PowerHouse chief executive Peter Halkett said the company was pulling out all the stops to get to break-even as soon as possible.

“We’re hoping we are going to get to at least get to a break even `run-rate’ prior to the end of this calendar year,” he said.

He was hopeful the company would be breaking even on an annualised basis between September and December.

PowerHouse’s ebita for the year was a $46.4 million loss.

ASB Securities’ Stephen Wright said the next two half year results were likely to be distorted by PowerHouse’s losses, but once the company’s earnings stablise “all of a sudden the figures for Pacific Retail Group start to look very good.”
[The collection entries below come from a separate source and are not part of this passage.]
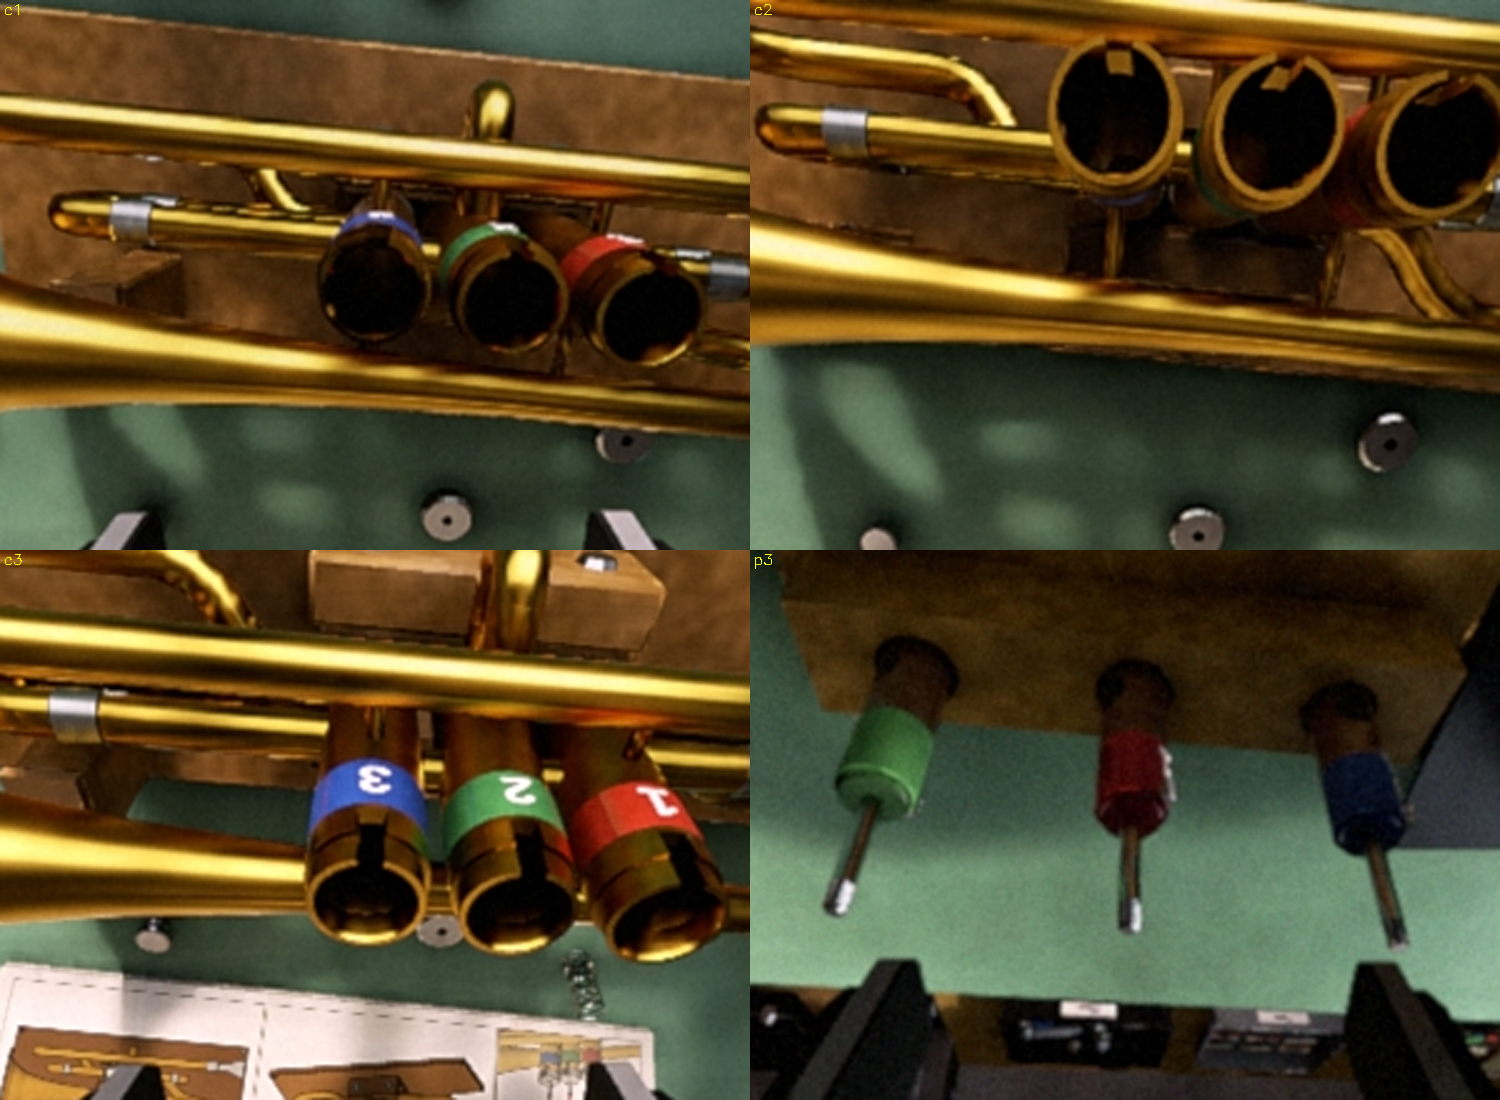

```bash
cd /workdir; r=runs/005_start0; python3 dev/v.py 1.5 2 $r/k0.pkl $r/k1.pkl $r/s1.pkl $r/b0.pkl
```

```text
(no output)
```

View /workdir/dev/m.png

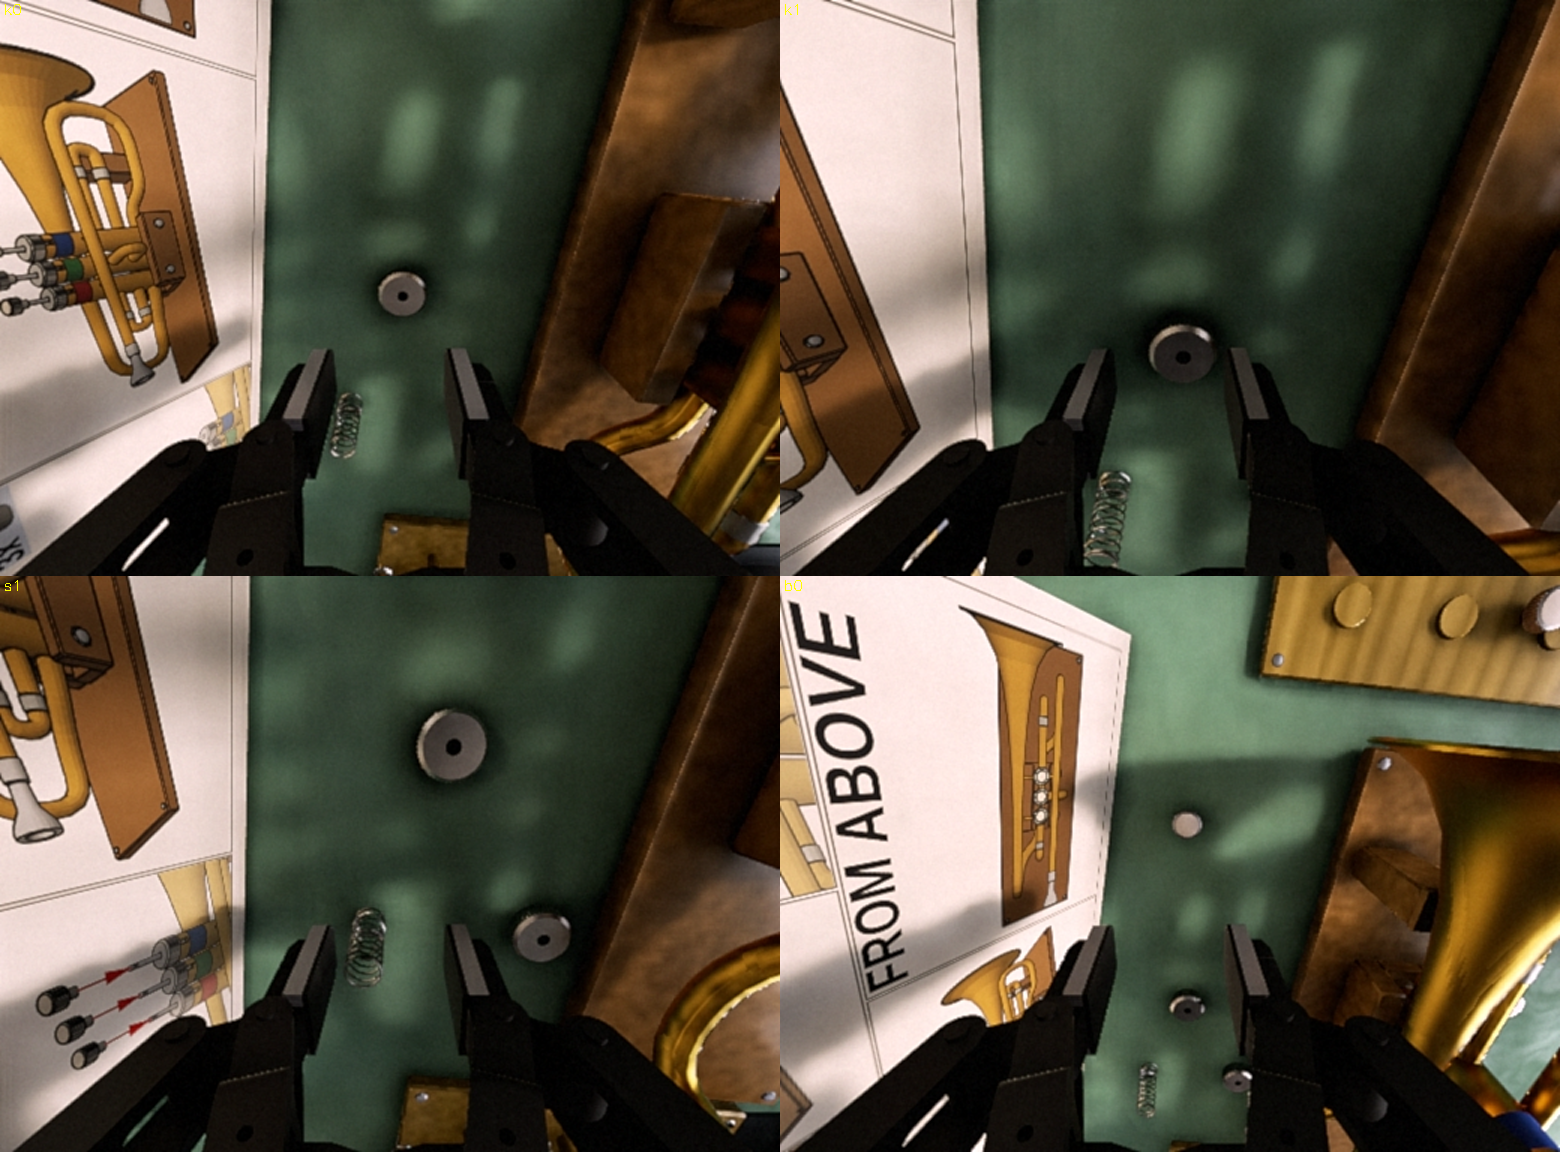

On PRG’s agenda for the current year is the sell-off of its major New Zealand retail chains, including Noel Leemings and Bond & Bond, and the downsizing of its struggling Living and Giving stores.

PRG plans to sell its major Pacific Retail Ltd (PRL) brands, including Noel Leemings, Bond & Bond, computer store Big Byte through an initial public offering (IPO). Shareholder approval for the float will be sought in July.

Although the group overall reported a loss, PRL posted ebita of $19.4 million, on gross operating revenue of $479.2 million which was up 3.4 per cent on the previous year.

“One never knows if the strategy is to sell out of this while it’s had a good year just in case the whole thing collapses. Or do they really think that the prospects are so good in the UK that they want to free up their capital down here and plunge it into the UK. Probably a bit of both,” Mr Wright said.

The group’s Living and Giving chain will not be part of the IPO.

PRG’s acting chief executive Steve Smith said the group hopes to return the Living and Giving chain to” a core base of profitable stores” this year at which point the group will review its position.

Mr Smith said store closures are planned and although numbers are not yet firm, the current 15 Living and Giving stores are likely to fall to around nine by the end of the current financial year.